Written for the Key Signature Competition, the Diagon Alley Fic Crawl Challenge, and the As Strong as we are United Competition. Enjoy! :)


Scorpius walked briskly past the Three Broomsticks, checking his watch and realising that he was already late. Oh well – he was only going for a drink in the Hog's Head with a couple of people from work. Nothing vital. He'd never liked the Three Broomsticks much; it was always noisy and crowded on a Friday night, and in his opinion, there was no point in going out to socialise with people if you had to shout to make yourself heard over other people's drunken behaviour.

He walked past the busy pub's entrance and found himself being knocked to the side by somebody coming out of it.

"Hey, watch where you're going!"

The stumbling redhead who had just walked into him turned around, and Scorpius's heart sank as he saw that he recognised her – it was Rose. Shit. He'd been successfully avoiding her for almost a year now, but now there was no way he could pretend that he hadn't seen her. A wave of powerful emotion flashed in front of him: anger, confusion, regret, longing…

"Scorpius!" she giggled, her face lighting up. "Fancy seeing you here!"

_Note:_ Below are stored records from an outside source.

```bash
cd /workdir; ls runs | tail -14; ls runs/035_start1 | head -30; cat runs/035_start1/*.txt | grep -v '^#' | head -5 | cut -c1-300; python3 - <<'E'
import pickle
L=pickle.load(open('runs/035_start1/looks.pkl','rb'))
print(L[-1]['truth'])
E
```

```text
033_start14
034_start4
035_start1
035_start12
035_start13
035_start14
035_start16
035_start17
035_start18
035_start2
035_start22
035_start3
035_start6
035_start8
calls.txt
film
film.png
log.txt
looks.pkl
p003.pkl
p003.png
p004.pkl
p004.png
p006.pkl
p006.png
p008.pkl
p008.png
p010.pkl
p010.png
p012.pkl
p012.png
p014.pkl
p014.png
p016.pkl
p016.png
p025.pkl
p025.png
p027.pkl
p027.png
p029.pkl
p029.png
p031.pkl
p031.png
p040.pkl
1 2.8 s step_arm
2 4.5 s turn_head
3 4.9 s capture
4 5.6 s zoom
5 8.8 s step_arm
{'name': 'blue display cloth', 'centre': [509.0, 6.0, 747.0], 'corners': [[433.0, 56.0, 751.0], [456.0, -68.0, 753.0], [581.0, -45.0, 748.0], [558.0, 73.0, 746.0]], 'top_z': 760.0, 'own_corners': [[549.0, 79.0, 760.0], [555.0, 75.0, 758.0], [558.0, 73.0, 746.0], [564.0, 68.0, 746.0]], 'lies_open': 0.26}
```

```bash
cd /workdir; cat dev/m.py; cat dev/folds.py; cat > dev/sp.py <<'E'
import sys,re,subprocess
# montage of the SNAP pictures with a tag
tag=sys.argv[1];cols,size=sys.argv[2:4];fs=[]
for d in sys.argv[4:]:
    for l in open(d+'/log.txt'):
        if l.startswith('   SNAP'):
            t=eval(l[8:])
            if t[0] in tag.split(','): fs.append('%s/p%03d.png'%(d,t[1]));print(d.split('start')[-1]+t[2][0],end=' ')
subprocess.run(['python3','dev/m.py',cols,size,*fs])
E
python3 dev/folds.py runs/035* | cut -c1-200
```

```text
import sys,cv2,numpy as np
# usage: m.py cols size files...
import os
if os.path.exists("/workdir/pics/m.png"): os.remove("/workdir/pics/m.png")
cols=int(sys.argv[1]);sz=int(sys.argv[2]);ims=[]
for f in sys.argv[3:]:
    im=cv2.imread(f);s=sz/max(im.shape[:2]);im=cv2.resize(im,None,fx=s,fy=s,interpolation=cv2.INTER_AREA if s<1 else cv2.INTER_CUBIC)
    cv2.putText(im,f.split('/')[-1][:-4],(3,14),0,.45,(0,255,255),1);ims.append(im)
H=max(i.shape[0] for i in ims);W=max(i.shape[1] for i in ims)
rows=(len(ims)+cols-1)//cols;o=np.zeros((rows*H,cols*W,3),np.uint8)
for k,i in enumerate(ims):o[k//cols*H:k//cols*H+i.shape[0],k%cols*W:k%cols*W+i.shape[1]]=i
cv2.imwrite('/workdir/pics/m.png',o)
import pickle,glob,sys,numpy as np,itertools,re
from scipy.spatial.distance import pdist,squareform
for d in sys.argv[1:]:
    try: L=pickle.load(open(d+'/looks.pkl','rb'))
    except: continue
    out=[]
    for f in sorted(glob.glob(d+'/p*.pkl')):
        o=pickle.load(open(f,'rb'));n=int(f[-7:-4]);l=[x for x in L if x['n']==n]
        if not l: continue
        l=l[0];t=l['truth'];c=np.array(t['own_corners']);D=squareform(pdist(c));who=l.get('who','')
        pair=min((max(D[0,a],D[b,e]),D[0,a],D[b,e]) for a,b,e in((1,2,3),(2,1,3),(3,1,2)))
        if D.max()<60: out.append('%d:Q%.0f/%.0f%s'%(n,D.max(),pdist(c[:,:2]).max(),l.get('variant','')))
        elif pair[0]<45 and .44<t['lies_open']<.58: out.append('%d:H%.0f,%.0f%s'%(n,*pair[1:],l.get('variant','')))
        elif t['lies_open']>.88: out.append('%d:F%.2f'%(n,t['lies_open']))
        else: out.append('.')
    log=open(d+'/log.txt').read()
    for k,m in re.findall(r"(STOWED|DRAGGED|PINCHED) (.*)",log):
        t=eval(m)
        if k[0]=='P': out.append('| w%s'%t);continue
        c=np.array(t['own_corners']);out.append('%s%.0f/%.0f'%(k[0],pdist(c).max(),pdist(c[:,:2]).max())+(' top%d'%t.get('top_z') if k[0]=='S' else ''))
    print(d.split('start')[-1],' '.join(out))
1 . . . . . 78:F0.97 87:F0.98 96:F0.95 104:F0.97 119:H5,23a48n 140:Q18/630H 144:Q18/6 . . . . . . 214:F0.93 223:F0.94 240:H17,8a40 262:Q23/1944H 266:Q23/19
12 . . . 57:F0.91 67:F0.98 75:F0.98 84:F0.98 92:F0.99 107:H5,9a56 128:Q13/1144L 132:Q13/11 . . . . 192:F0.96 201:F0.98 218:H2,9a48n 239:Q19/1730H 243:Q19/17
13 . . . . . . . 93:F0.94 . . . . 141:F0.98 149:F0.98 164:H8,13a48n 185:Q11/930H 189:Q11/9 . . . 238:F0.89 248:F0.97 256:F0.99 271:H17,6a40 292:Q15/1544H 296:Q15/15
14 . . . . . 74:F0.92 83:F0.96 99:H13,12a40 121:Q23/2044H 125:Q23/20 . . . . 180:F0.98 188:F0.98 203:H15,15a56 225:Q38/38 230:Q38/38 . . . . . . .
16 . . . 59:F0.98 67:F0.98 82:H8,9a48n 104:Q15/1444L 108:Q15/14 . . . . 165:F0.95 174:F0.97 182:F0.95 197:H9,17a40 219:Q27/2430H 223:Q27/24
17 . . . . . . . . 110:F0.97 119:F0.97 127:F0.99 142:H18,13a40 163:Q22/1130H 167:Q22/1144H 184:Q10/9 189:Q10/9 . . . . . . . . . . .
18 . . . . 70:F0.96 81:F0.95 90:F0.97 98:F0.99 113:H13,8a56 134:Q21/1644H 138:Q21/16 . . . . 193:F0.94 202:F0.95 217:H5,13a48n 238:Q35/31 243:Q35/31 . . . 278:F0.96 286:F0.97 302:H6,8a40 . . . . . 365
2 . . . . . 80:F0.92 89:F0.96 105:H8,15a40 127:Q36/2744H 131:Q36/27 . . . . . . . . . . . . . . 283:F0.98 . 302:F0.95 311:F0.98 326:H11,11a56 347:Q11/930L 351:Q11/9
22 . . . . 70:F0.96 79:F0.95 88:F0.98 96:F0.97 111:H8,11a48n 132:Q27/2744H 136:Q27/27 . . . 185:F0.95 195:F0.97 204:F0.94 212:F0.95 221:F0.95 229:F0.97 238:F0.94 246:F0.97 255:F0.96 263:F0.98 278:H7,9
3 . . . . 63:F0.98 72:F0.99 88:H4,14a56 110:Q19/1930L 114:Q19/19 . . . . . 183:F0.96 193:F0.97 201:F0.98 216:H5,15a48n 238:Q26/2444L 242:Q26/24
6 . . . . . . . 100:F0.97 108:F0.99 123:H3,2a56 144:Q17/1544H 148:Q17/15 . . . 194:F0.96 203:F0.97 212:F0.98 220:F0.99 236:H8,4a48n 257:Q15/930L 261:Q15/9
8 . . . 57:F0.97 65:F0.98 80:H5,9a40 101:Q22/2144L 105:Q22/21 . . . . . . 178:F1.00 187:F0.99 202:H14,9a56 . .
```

He took an abrupt step away from her as she attempted to fling her arms around him. "Are you really drunk already? It's not even half-past nine yet."

"You could at least pretend to be pleased to see me," Rose pouted. They passed a streetlamp which illuminated tear tracks on her face. "Nobody seems to want to be around me these days. Even the guy I was meant to be meeting tonight. He stood me up."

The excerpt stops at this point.